玛湖凹陷风城组古沉积环境特征及其对页岩油甜点的影响

doi:10.7657/XJPG20260105

摘要/Abstract

摘要：

准噶尔盆地玛湖凹陷二叠系风城组的古沉积环境特征控制了页岩油甜点发育，但碱湖古沉积环境对页岩油甜点控制机制不清，制约了页岩油高效勘探和开发。因此，基于玛页1井风城组岩心、地球化学和测井等资料，分析了不同品质烃源岩、储集层和源-储组合形成的古水深、古气候、古盐度和古氧化还原条件，剖析了古沉积环境对页岩油甜点发育的影响。
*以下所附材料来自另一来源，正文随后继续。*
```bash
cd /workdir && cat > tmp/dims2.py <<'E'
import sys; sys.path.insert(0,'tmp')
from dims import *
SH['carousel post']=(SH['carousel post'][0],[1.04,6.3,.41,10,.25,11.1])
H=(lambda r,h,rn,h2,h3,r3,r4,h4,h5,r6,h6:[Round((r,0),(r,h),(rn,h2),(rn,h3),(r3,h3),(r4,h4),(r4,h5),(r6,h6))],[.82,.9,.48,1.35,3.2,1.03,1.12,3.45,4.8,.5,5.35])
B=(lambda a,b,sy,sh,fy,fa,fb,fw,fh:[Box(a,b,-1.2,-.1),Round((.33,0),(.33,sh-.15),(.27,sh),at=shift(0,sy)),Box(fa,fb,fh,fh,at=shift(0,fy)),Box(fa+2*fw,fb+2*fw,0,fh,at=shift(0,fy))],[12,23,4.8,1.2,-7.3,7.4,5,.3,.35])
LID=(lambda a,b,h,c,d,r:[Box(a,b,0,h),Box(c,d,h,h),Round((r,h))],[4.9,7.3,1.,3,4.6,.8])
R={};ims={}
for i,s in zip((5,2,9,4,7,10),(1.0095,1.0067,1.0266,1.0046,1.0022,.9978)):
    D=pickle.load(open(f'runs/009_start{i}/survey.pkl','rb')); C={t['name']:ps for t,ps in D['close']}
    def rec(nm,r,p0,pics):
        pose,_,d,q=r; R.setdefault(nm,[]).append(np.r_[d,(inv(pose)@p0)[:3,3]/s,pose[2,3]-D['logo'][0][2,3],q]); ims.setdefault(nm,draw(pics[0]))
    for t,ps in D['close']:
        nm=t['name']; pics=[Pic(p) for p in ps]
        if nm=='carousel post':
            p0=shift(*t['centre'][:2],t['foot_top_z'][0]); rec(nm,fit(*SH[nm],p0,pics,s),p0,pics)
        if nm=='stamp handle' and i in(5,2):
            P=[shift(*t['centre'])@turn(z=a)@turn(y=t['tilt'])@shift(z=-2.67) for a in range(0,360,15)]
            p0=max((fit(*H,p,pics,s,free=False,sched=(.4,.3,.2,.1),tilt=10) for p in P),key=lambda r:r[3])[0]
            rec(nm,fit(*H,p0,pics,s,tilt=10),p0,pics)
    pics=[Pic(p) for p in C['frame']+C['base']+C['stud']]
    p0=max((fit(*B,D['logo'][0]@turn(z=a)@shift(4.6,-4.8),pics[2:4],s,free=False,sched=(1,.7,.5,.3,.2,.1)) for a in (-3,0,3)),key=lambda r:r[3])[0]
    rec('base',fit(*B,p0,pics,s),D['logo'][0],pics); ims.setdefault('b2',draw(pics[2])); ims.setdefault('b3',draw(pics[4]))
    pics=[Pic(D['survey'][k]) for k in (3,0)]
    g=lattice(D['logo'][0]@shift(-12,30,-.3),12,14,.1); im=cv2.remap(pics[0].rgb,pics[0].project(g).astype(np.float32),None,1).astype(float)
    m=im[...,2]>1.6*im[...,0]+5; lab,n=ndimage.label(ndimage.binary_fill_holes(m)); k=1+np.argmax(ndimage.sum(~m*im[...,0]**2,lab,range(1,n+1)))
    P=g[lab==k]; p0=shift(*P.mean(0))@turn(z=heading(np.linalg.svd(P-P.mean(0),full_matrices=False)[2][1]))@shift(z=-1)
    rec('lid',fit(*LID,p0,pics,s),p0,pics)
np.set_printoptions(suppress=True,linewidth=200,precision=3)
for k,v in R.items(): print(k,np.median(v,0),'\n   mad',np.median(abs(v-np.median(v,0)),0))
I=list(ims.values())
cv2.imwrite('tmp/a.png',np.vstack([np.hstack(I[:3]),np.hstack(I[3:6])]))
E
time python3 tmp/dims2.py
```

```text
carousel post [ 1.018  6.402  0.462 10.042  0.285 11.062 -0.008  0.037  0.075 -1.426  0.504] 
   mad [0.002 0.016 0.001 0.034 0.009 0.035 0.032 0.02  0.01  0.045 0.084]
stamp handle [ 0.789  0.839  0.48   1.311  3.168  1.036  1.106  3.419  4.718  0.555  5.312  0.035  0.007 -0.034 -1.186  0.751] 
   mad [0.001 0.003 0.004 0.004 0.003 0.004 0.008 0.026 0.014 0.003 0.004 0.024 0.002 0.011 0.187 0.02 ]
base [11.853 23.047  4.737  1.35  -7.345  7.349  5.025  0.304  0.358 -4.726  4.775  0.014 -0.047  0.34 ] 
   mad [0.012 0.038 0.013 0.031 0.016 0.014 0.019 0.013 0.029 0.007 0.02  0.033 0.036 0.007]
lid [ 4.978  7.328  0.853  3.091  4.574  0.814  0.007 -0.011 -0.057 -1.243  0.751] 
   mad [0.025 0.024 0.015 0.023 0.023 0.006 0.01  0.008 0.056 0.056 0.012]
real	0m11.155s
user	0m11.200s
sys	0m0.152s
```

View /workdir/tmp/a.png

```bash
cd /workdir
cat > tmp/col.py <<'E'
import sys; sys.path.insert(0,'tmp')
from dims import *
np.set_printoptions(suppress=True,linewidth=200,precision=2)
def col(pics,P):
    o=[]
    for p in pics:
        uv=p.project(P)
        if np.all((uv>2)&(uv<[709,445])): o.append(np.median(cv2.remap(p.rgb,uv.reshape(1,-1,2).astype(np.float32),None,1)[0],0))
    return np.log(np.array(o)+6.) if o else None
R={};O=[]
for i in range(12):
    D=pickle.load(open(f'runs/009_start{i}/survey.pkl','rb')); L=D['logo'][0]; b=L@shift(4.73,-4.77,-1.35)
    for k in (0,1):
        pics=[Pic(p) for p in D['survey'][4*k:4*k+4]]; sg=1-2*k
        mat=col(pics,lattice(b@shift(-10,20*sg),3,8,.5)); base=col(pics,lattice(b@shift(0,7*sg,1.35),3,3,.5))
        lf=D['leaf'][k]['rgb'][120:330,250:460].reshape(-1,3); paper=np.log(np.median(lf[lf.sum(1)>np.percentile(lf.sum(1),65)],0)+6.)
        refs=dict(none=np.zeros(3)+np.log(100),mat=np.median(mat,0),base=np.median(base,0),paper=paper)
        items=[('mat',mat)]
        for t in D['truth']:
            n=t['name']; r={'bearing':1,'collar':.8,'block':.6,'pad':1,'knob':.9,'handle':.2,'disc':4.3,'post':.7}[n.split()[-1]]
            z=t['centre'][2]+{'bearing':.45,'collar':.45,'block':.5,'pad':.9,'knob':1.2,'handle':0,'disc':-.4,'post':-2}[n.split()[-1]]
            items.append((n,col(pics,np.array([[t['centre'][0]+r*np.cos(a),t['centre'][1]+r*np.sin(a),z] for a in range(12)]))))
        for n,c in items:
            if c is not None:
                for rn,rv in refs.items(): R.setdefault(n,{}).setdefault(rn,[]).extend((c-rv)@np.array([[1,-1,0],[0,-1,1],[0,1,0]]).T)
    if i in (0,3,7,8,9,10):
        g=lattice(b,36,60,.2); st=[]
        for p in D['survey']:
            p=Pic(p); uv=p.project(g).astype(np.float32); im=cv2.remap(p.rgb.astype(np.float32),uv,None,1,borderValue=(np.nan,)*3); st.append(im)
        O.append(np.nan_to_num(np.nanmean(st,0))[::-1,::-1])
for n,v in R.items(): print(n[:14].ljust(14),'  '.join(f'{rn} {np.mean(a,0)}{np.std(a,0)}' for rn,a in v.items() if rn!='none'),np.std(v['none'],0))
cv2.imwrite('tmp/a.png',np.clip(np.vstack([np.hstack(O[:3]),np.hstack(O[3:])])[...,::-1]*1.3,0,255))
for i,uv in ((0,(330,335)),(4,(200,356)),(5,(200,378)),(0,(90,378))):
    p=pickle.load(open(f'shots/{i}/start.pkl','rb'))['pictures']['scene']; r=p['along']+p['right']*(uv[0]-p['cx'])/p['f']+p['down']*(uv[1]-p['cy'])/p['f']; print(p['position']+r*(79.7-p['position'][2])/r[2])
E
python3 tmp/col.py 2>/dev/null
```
研究表明：玛页1井风城组优质Ⅰ类源-储组合形成于古水深变化相对较小、古气候相对暖湿且碳酸盐和陆源碎屑沉积物含量较高、古盐度相对较低的咸水环境和古还原条件更强的沉积环境。适宜的沉积环境为高产烃率藻类有机质絮凝和富集提供条件，促进了高初级生产力的形成，并为有机质保存提供条件，促进较低成熟度有机质大量生烃。夹层型、纹层型和纯页岩型的源-储组合分别对应Ⅰ类、Ⅱ类和Ⅲ类源-储组合，排油效率依次降低；古沉积环境通过“源-储-保”三元机制影响页岩油甜点发育。确定了风城组古沉积环境对页岩油甜点发育的控制机制，为页岩油勘探提供理论支撑。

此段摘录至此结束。